Banyuwangi Kolaborasi Program Pengolahan Sampah di Desa dan Destinasi Wisata

Ardian Fanani - detikNews
Selasa, 08 Sep 2020 23:13 WIB
bupati anas
Demo energi terbarukan (Foto: Istimewa)
Banyuwangi -

Pemkab Banyuwangi terus fokus melakukan upaya penanggulangan sampah. Berkolaborasi dengan program TOSS (Tempat Olah Sampah Setempat), Banyuwangi merancang program pengolahan sampah menjadi energi terbarukan di desa-desa dan destinasi wisata di Banyuwangi.

Program kolaboratif itu diberi nama Banyuwangi Olah Sampah di Sumbernya (BOSS). Program ini diharapkan menjadi salah satu solusi untuk memecahkan berbagai persoalan sampah menjadi sumber energi terbarukan.

Untuk menjalankan program BOSS ini, Banyuwangi kolaborasi dengan program TOSS, program yang dinaungi oleh Kementerian ESDM dan PLN, bekerja sama dengan Gerakan Ciliwung Bersih (GCB), dan Comestoarra.com, startup company bidang teknologi informasi penunjang pengembang energi terbarukan.

Program ini menggunakan metode pengelolaan dan pengolahan sampah di sumbernya, lalu menjadikannya sebagai sumber energi terbarukan beruga gas dan listrik tenaga uap. Program TOSS ini terbukti sukses di berbagai tempat, seperti di Klungkung Bali, Ciliwung Jakarta, dan daerah lainnya.

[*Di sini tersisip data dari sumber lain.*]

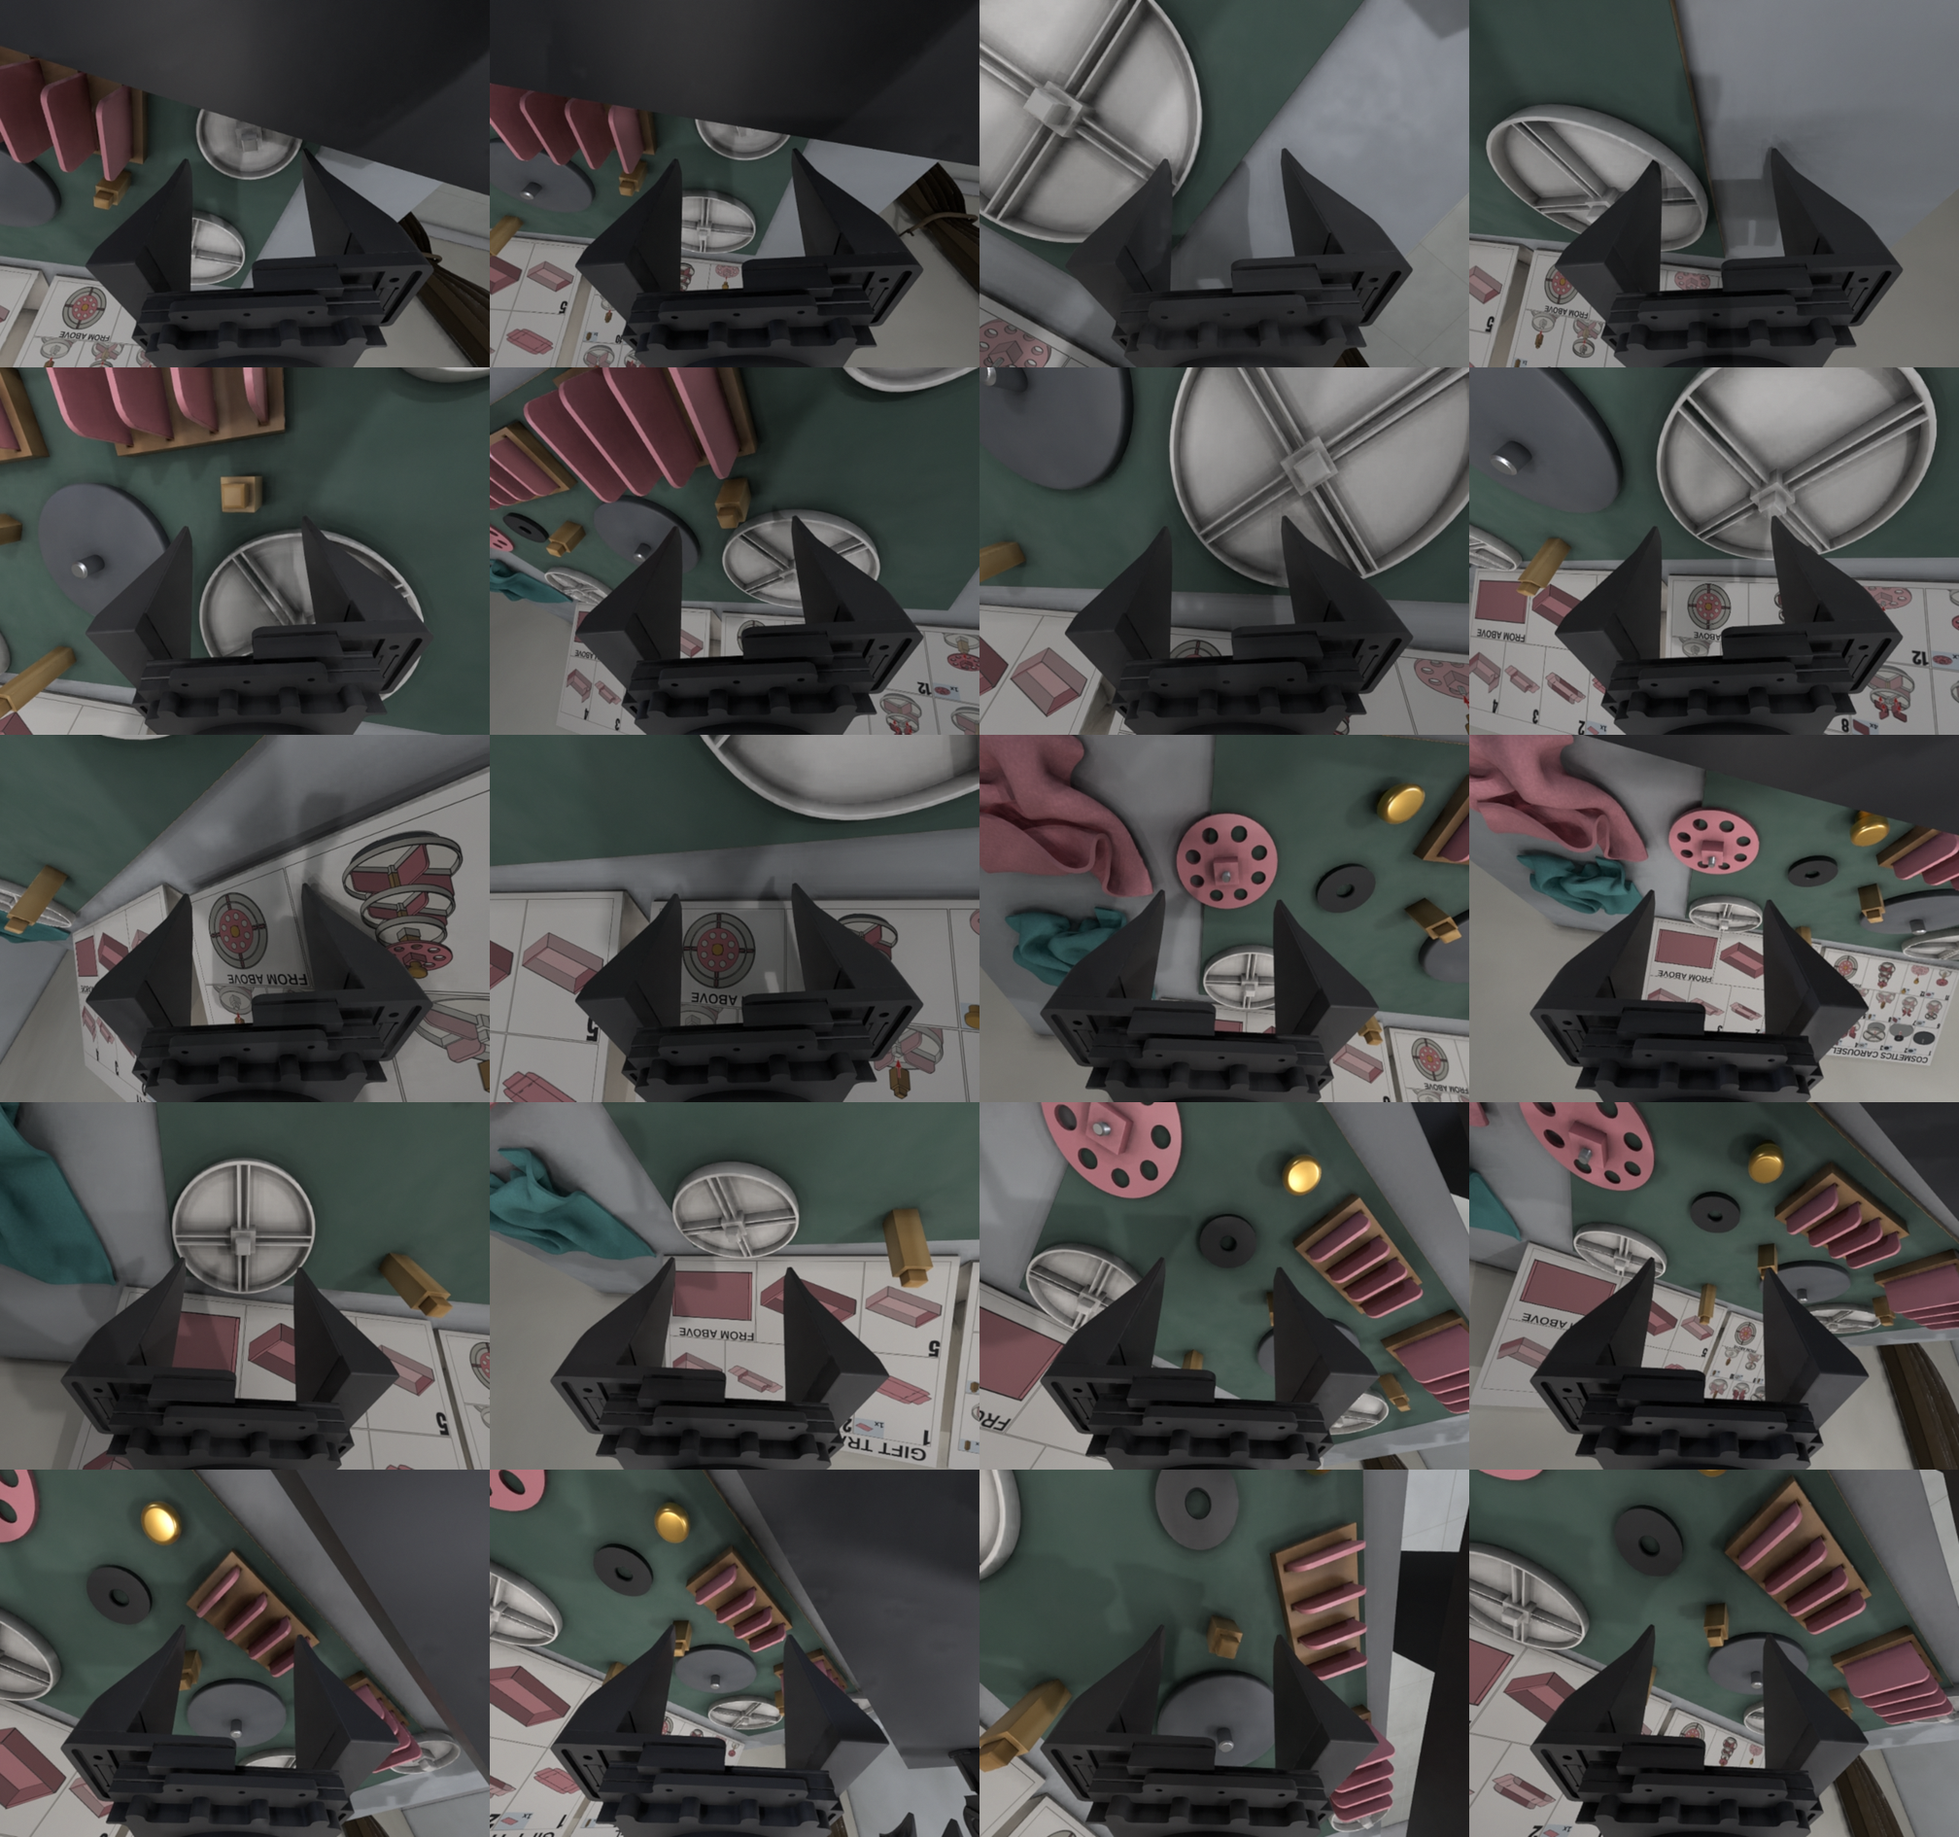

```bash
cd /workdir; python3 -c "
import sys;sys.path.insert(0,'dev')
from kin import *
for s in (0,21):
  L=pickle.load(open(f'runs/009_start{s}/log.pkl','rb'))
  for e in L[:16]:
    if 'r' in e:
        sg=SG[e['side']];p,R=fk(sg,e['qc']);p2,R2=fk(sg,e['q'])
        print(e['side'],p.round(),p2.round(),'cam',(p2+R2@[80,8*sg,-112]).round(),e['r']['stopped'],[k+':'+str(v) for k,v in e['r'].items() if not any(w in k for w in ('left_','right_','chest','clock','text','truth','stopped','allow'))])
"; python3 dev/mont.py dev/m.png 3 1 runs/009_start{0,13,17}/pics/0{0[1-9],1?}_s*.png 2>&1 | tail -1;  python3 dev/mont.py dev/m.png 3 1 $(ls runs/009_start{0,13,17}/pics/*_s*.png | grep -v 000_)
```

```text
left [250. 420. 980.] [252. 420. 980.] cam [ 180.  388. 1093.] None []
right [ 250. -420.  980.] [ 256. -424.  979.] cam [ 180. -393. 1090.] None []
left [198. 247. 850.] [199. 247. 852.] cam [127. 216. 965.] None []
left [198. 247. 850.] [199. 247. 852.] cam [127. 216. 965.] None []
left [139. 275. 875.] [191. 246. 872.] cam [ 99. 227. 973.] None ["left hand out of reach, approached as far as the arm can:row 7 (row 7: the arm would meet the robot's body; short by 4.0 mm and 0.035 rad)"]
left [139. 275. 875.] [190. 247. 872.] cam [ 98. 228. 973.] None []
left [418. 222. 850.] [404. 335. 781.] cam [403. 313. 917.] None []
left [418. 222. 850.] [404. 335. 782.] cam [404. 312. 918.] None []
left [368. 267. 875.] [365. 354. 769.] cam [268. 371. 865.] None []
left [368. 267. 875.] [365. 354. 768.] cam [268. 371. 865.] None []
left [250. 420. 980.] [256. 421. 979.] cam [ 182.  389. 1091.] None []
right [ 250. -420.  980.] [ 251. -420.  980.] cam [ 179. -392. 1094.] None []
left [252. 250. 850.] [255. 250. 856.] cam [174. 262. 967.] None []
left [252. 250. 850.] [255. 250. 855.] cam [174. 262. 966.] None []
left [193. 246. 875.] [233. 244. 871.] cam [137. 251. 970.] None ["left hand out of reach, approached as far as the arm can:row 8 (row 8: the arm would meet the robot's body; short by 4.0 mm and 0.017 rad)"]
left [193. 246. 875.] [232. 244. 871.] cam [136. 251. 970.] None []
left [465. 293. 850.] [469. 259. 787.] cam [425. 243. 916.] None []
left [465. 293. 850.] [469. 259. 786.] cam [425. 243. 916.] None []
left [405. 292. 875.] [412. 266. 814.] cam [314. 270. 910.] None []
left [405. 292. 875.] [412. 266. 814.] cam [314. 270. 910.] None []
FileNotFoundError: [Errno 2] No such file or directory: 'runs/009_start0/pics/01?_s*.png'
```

"Program ini bagus karena bisa menjadi model penanganan sampah dari hulu, utamanya di destinasi wisata dan desa-desa. Selain menangani masalah sampah, BOSS juga akan menyelesaikan kebutuhan listrik rakyat karena mengubah sampah menjadi sumber energi alternatif. Kami sangat mendukung dan menyambut baik program ini," kata Bupati Banyuwangi, Abdullah Azwar Anas, saat membuka acara Safari TOSS, Seminar, dan Pelatihan virtual di Banyuwangi, Selasa (8/9/2020).

Seminar dan pelatihan virtual ini juga menghadirkan sejumlah narasumber, seperti Komisaris utama Comestoarra.com Supriadi Legino, Pengembang Metode Peuyeumisasi untuk TOSS dan listrik kerakyatan Sonny Djatnika Sunda Djaja, dan ahli lingkungan I Made Brunner. Turut bergabung dalam webinar Menteri Perencanaan Pembangunan Nasional/Bappenas Suharso Monoarfa, General Manager PT PLN (Persero) UID Jawa Timur Nyoman S. Astawa.

Anas mengatakan pemkab akan mendorong berdirinya BOSS di sejumlah destinasi wisata dan desa-desa. "Kami sangat tertarik dengan pengolahan sampah setempat ini. Sampah yang ada di destinasi wisata bisa segera diproses, sehingga mata rantai pengelolaan sampah tidak terlalu panjang. Destinasi jadi bersih, sehat, dan bebas tumpukan sampah, namun energinya bisa langsung dimanfaatkan oleh masyarakat," jelas Anas.

Menurut Anas, program ini akan didorong dikerjakan di desa-desa dan kecamatan mengingat tempat pembuangan akhir (TPA) sampah semakin penuh. "Setiap desa pasti mampu, karena anggarannya tidak terlalu besar. Dan yang penting, manfaatnya yang sangat besar untuk lingkungan sekitar," tambahnya.